Даже моя встреча с Дмитрием в тот день скоро переросла в нечто напоминавшее фарс. Для того чтобы как-то оправдать мое пребывание в доме на Стэнли-стрит, было решено, что я буду выполнять там некоторые обязанности по хозяйству. Вижу, Ватсон, что эта мысль уже вызывает у вас улыбку. Не могу не признать, что в той ситуации и в самом деле было нечто забавное, поскольку я совершенно не приспособлен для выполнения такого рода работ. Тем не менее мои обязанности были достаточно просты.
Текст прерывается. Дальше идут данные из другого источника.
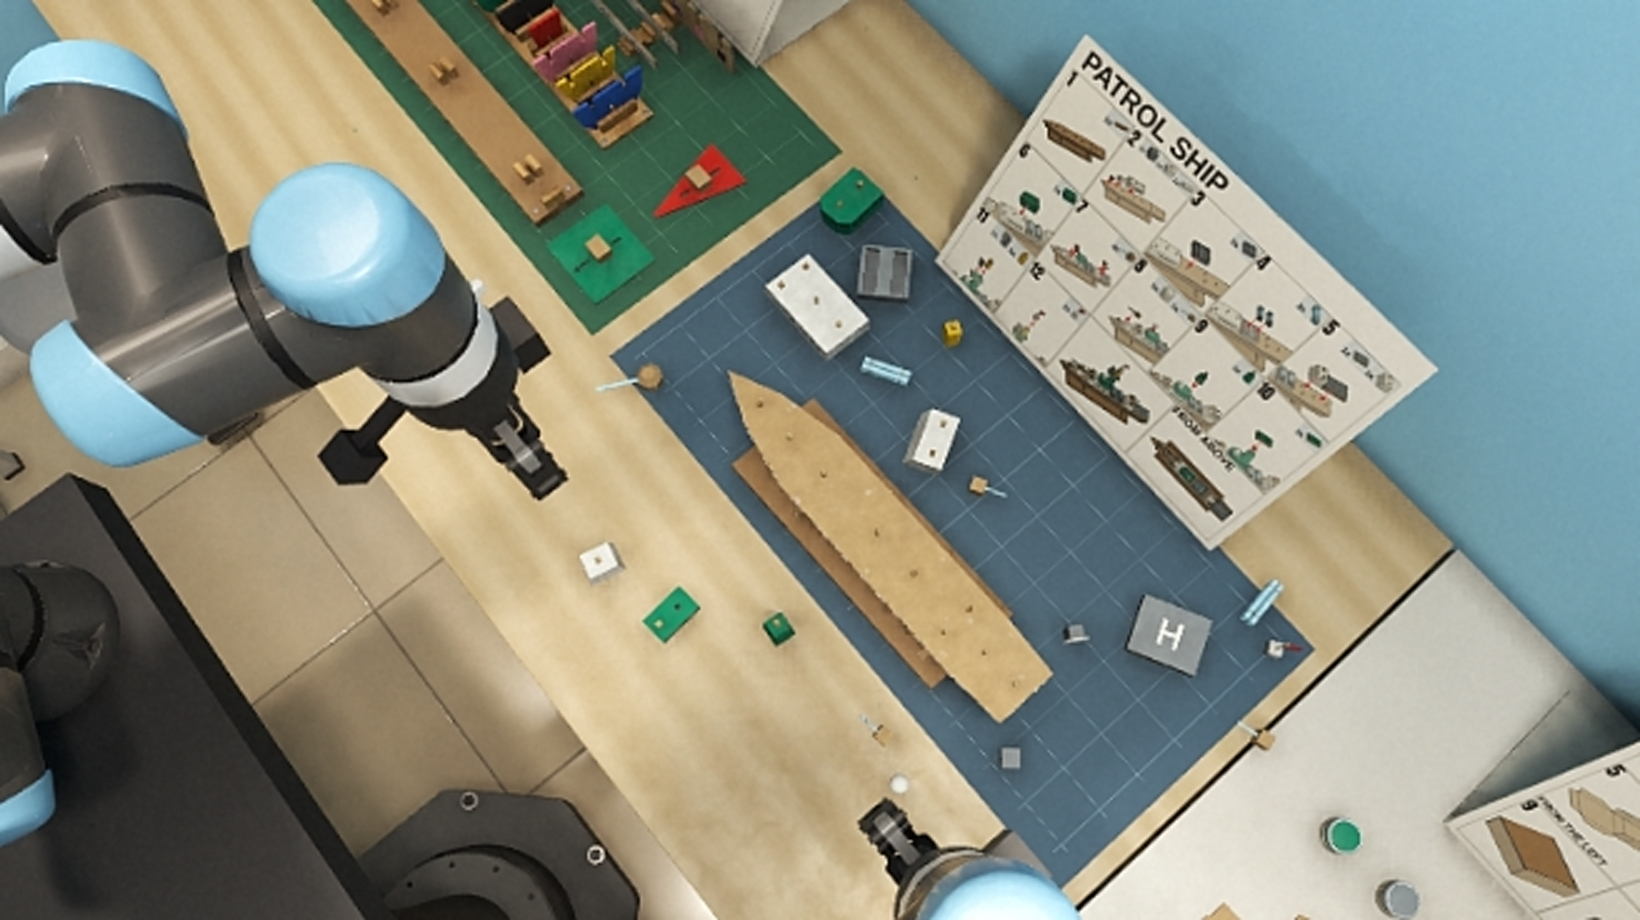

Дмитрий принялся оживленно объяснять, что мне предстоит делать в моей новой роли, произносил по-русски такие слова, как «метла» или «дрова», которые я как глухонемой, естественно, слышать не мог. Причем все это мой инструктор делал с забавными гримасами и ухмылками, так смешно искажавшими его лицо, сопровождая их таким количеством изощренных жестов, не уступавших настоящей пантомиме, что мне стоило большого труда удержаться от смеха и не разрушить тем самым образ Миши — сообразительного крестьянского увальня с трогательным желанием всем угодить.
Неподражаемый Дмитрий позаботился и о том, чтобы снабдить меня списком всех жильцов дома, причем к каждому имени прилагались биографические данные, дабы к моменту знакомства у меня уже была об этих людях кое-какая информация. Всего там жило четырнадцать человек, однако я не буду сейчас утомлять вас перечислением их всех. В этой связи достаточно сказать, что больше всего меня тогда интересовал Владимир Васильченко, которого сначала заподозрила полиция.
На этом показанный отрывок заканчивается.